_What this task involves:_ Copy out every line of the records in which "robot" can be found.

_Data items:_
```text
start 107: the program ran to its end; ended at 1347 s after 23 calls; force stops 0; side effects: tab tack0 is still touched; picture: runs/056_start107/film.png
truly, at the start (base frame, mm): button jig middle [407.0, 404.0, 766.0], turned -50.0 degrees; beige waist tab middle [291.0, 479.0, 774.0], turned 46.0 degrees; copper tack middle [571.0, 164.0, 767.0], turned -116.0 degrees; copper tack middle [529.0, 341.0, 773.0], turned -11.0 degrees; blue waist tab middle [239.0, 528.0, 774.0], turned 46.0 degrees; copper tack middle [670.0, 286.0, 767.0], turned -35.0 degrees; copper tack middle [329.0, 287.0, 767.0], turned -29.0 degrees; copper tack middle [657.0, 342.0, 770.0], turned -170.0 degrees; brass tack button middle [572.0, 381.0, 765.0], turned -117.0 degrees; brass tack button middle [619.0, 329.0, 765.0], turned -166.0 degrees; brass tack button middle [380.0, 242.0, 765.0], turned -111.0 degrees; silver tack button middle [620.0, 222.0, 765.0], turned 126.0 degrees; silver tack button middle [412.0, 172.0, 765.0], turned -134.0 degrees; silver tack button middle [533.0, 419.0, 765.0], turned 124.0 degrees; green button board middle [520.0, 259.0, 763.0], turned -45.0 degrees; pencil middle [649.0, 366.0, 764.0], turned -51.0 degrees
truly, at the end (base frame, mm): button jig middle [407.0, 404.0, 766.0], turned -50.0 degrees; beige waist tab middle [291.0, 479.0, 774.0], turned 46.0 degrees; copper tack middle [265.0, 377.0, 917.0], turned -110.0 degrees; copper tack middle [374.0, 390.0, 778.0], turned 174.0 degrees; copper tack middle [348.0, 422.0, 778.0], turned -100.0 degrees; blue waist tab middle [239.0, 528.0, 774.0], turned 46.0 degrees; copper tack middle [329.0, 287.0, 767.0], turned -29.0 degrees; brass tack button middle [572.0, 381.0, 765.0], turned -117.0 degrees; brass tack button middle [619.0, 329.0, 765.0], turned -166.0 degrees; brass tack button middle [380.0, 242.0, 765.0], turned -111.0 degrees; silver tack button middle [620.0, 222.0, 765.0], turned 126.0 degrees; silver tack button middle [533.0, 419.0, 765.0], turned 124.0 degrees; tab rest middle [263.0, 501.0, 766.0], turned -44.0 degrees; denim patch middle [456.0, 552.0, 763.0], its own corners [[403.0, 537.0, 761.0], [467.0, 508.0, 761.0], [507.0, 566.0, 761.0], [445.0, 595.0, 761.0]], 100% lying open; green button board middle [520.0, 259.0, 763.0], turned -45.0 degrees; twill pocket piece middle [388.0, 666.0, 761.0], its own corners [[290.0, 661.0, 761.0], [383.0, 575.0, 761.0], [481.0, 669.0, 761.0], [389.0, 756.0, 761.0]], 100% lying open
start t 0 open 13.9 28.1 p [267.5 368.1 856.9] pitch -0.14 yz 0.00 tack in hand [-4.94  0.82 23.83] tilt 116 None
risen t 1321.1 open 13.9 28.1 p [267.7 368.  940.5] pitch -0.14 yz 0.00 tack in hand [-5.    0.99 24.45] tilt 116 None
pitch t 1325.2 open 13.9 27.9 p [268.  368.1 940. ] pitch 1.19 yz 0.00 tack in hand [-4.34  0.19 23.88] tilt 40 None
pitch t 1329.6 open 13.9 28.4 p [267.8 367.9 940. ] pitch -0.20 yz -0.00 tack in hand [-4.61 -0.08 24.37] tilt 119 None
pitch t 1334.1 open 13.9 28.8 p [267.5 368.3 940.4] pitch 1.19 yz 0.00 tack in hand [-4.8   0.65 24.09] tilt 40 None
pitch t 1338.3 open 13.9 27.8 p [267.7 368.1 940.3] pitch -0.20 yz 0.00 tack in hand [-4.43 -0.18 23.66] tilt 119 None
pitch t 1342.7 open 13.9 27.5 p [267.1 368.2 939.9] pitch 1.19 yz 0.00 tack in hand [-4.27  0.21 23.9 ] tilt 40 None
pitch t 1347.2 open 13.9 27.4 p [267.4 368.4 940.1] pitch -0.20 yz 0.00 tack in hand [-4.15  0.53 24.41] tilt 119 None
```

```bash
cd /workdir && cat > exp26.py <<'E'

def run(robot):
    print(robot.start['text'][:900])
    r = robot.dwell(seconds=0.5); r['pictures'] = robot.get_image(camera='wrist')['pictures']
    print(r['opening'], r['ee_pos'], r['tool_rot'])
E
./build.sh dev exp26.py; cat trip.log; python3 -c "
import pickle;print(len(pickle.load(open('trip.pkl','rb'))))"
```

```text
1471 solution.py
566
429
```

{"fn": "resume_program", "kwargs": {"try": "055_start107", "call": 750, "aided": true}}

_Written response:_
def run(robot):
    print(robot.start['text'][:900])
    r = robot.dwell(seconds=0.5); r['pictures'] = robot.get_image(camera='wrist')['pictures']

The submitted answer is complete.